Manfred has strewn rose petals along the A’s path to Vegas, maybe because he fears Fisher might lose his way without the help. He agreed to waive the relocation fee (at minimum $300 million to be spread across the other 29 teams) because the deal in Las Vegas wouldn’t be financially feasible for Fisher otherwise. Manfred scheduled the vote despite not knowing where the A’s will play for three seasons between 2025 and 2027 and despite not knowing the design of the ballpark and despite not knowing how Fisher plans to finance the $1 billion to $1.5 billion it will take to build it.
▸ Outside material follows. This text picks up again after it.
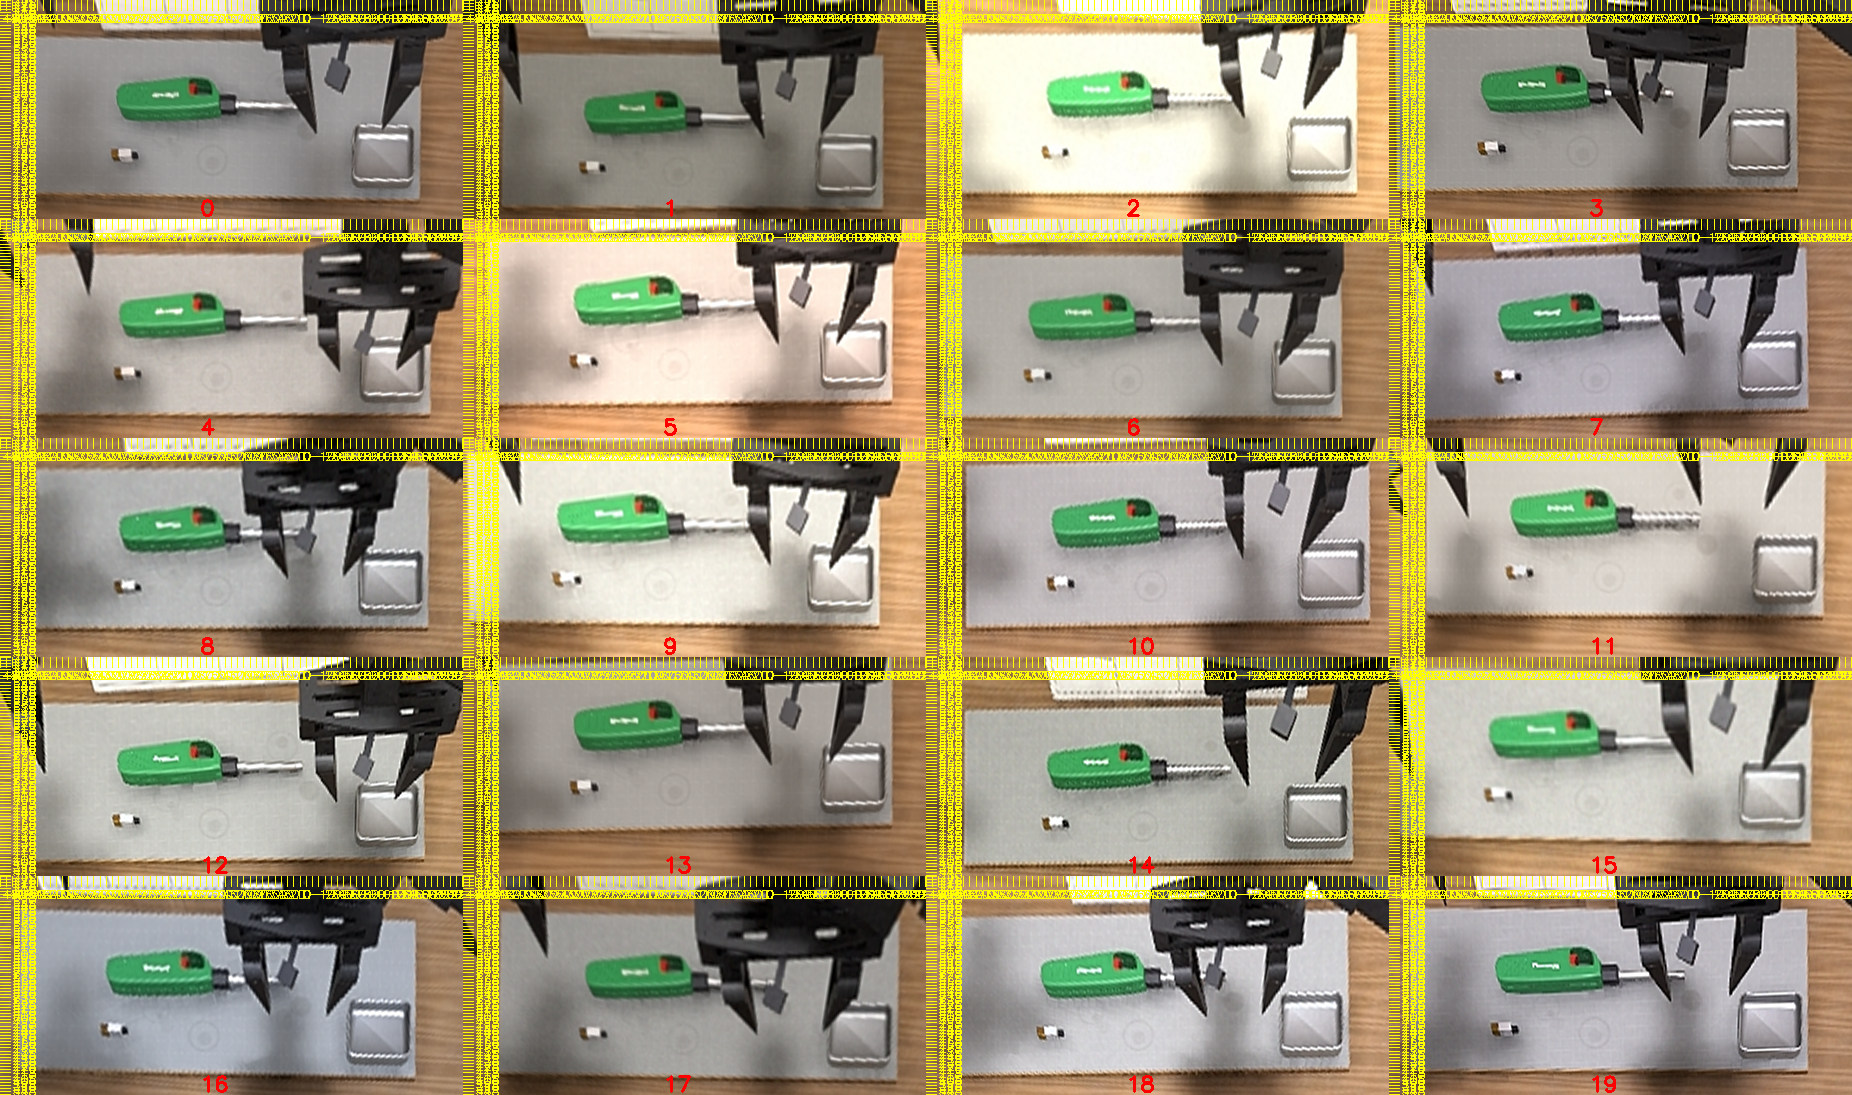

And that’s why, in Oakland, it feels personal. In Oakland, which is on the verge of losing all three of its major professional sports teams in a span of five years, it always feels personal. There’s something about the city and its people that guys like Fisher and Manfred will never understand. Fisher — Gap scion, shadow-dweller, principal owner of the A’s since 2015 — loves to tout his Bay Area roots, but he was born into a life of East Coast boarding schools, Princeton and squash courts. Oakland was never his thing.

When I spoke at length to Fisher and team president Dave Kaval in late August, their stated sympathy for the fans of Oakland felt perfunctory, rote, like the names of A’s prospects Fisher read off a paper on the desk in front of him at one point in our conversation. On Tuesday, he spoke with three A’s fans/protesters who made the trip to Arlington, Texas, for the owners meetings. When Jorge Leon told him how difficult it’s been to watch their team be taken away from them, Fisher, the billionaire, told him, “It’s been a lot worse for me than you.”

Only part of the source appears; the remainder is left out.